La confluencia de factores climáticos, epidemias, malas decisiones políticas y económicas, guerras innecesarias, gasto por encima de lo recaudado, destrucción de la moneda y extracción abusiva de la riqueza de las clases productivas para sostener a las improductivas no ocurre por casualidad. Es una constante miremos donde miremos, los reinos musulmanes de la Península, el imperio Español, el Japón de 1930, los imperios de Mesoamérica, la Isla de Pascua y muchos otros. Siempre se añade una crisis de liderazgo, que es a la vez consecuencia de la crisis y causa de su empeoramiento.
Crisis de liderazgo: Durante la crisis del siglo III, entre el 251 y el 300 Roma tuvo 31 emperadores.
Los sistemas organizativos van incrementándose progresivamente en complejidad conforme se enfrentan a retos. Cada nivel de complejidad añadido supone un coste y produce un beneficio. Es una ley de los sistemas que debido a las ineficiencias ineludibles cada nivel que incrementa la complejidad presenta un mayor coste y un menor beneficio, al tiempo que hace el sistema menos robusto. Cuando la organización se ha hecho tan compleja que consume la mayoría de los recursos que se generan, el sistema deja de expandirse y entra en un estado en el cual trata de sobrevivir a las crisis mediante medidas cortoplacistas, dado que la completa regeneración del sistema es imposible de realizar por quienes se benefician de él. Es en ese estado cuando inevitablemente termina por haber una confluencia de factores que superan la capacidad del sistema y dado que no hay arreglo parcial posible, el sistema se derrumba, bien por agentes externos o internos. La aparición de un liderazgo fuerte y capaz, como el de Aureliano puede retrasar el final del sistema, pero no evitarlo.
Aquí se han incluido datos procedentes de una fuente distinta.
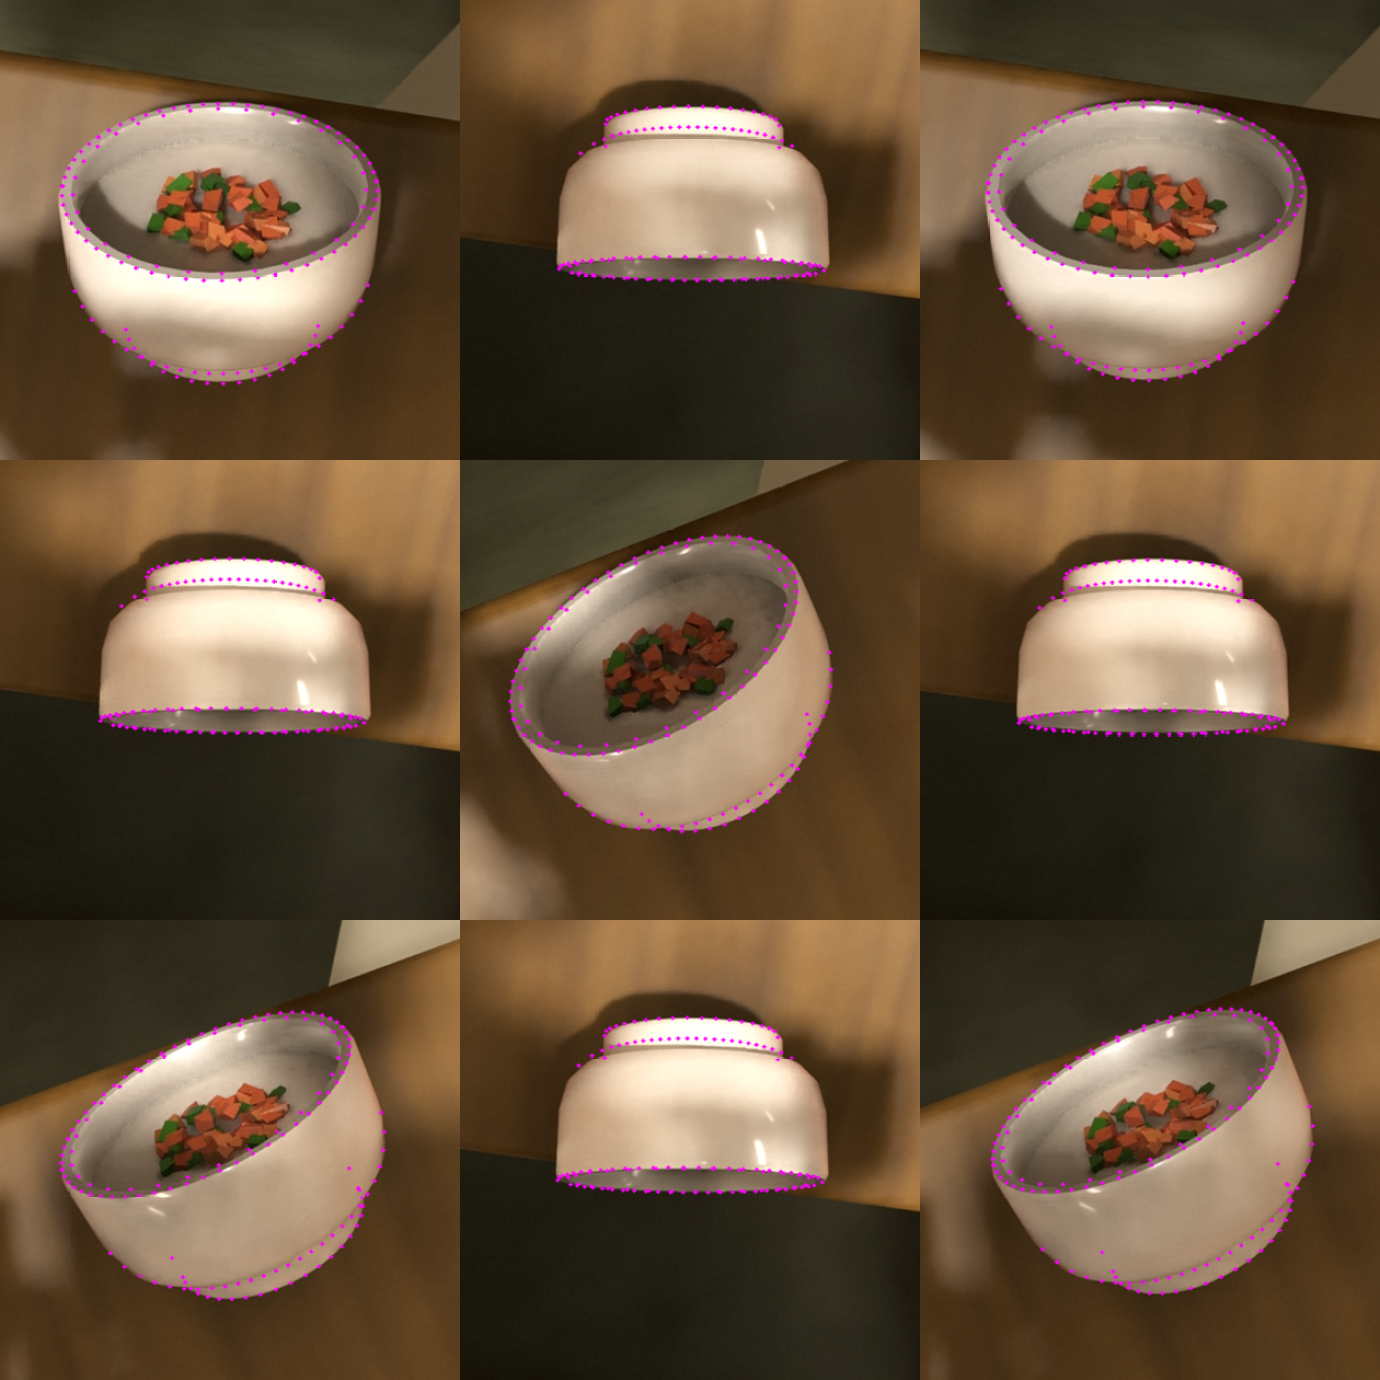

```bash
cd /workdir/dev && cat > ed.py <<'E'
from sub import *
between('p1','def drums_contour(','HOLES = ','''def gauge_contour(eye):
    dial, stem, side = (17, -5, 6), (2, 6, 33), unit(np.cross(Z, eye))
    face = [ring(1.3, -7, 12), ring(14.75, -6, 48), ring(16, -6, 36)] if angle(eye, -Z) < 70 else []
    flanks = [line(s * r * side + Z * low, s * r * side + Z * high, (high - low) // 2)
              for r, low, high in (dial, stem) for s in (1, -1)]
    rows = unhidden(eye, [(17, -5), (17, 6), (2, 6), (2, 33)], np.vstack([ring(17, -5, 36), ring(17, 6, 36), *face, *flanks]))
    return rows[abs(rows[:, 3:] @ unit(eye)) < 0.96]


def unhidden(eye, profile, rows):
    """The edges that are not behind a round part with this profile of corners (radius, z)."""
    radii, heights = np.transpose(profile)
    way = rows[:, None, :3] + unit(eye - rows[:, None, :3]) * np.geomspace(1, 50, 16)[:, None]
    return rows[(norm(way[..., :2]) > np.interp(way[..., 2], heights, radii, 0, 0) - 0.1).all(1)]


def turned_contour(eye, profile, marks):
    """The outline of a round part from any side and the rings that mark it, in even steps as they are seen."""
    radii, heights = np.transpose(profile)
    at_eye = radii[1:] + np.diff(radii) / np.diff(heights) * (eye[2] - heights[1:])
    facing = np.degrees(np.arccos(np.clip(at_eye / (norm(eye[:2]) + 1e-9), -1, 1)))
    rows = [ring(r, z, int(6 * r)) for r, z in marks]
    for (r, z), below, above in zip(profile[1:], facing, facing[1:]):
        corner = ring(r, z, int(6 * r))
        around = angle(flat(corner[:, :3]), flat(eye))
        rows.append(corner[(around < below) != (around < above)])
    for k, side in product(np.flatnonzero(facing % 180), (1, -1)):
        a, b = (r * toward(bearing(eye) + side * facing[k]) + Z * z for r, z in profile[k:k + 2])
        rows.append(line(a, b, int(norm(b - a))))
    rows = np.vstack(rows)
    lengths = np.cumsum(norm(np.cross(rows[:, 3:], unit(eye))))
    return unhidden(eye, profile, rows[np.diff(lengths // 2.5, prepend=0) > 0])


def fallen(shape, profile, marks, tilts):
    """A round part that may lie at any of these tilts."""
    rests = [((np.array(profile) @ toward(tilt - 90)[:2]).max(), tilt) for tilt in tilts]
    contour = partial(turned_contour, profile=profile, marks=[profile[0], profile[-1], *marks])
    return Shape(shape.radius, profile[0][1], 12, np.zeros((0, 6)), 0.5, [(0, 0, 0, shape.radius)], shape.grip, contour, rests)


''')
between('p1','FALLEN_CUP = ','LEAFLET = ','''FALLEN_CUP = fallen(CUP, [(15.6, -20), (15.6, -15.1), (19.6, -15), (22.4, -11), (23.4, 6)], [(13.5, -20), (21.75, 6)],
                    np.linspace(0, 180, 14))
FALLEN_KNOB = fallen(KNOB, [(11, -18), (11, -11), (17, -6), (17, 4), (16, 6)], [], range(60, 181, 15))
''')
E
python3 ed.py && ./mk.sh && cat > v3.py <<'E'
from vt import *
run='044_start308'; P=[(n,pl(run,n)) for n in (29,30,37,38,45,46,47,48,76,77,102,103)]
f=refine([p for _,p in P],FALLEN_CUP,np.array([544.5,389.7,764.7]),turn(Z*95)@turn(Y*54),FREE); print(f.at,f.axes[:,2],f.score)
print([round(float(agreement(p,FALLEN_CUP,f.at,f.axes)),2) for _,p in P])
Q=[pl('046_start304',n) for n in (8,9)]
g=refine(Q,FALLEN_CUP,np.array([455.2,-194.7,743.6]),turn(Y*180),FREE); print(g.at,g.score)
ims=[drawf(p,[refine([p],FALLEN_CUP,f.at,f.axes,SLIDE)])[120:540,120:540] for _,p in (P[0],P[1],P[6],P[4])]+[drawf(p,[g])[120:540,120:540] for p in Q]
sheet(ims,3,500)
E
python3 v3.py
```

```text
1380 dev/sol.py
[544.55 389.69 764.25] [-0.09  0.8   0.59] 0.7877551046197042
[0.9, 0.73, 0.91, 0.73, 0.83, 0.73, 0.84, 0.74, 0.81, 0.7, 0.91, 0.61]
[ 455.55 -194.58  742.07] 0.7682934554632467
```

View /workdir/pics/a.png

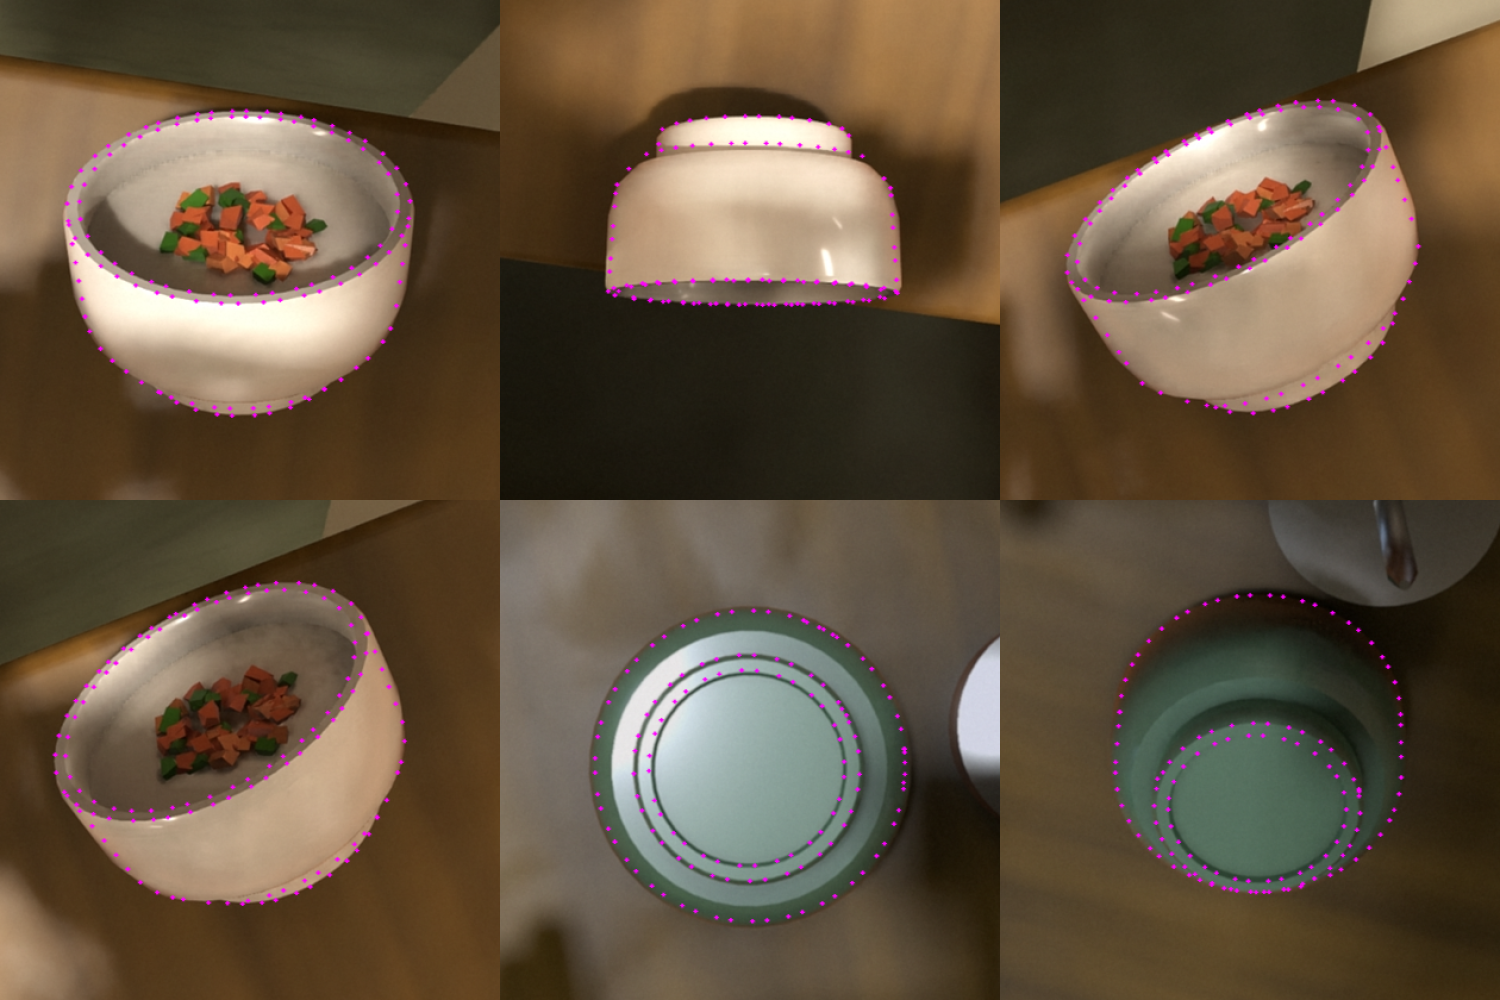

Adivina en qué punto nos encontramos.
Henos aquí en otra encrucijada de la historia, habitando el sistema organizativo más complejo jamás diseñado y que habiendo llegado a sus límites se enfrenta a una confluencia de factores que lo ponen a prueba. En ausencia de liderazgo que retrase su final, de nosotros depende, no salvar el sistema, sino desmontarlo y reconstruirlo bajo nuevos principios, dado que el sistema no puede ser salvado. No se puede construir un sistema sostenible bajo las premisas del actual y con las estructuras del actual. Todos debemos ser anti-sistema, pero en un sentido creativo, no destructivo, concentrándonos en el sistema que debe sustituirle, porque la alternativa es, como sucedió en Roma, dejar que el nuevo sistema lo organicen los ganadores de la crisis, lo que podría producir un feudalismo moderno.
Los que no creen en la fragilidad del sistema deberían saber que actualmente el mundo tiene reservas de comida para 74 días (ver llamamiento de la ONU), y que esa cifra sigue una tendencia descendente a lo largo de la última década, donde la mitad de los años se ha consumido más comida de la que se ha producido. Las cosechas son nuestro talón de Aquiles ante el cambio climático, como lo fueron para Roma.
Bibliografía científica de los cambios climáticos que se mencionan en el artículo:
Michael McCormick et al. Journal of Interdisciplinary History, XLIII:2 (2012), 169–220
The Observer. 13 de octubre de 2012.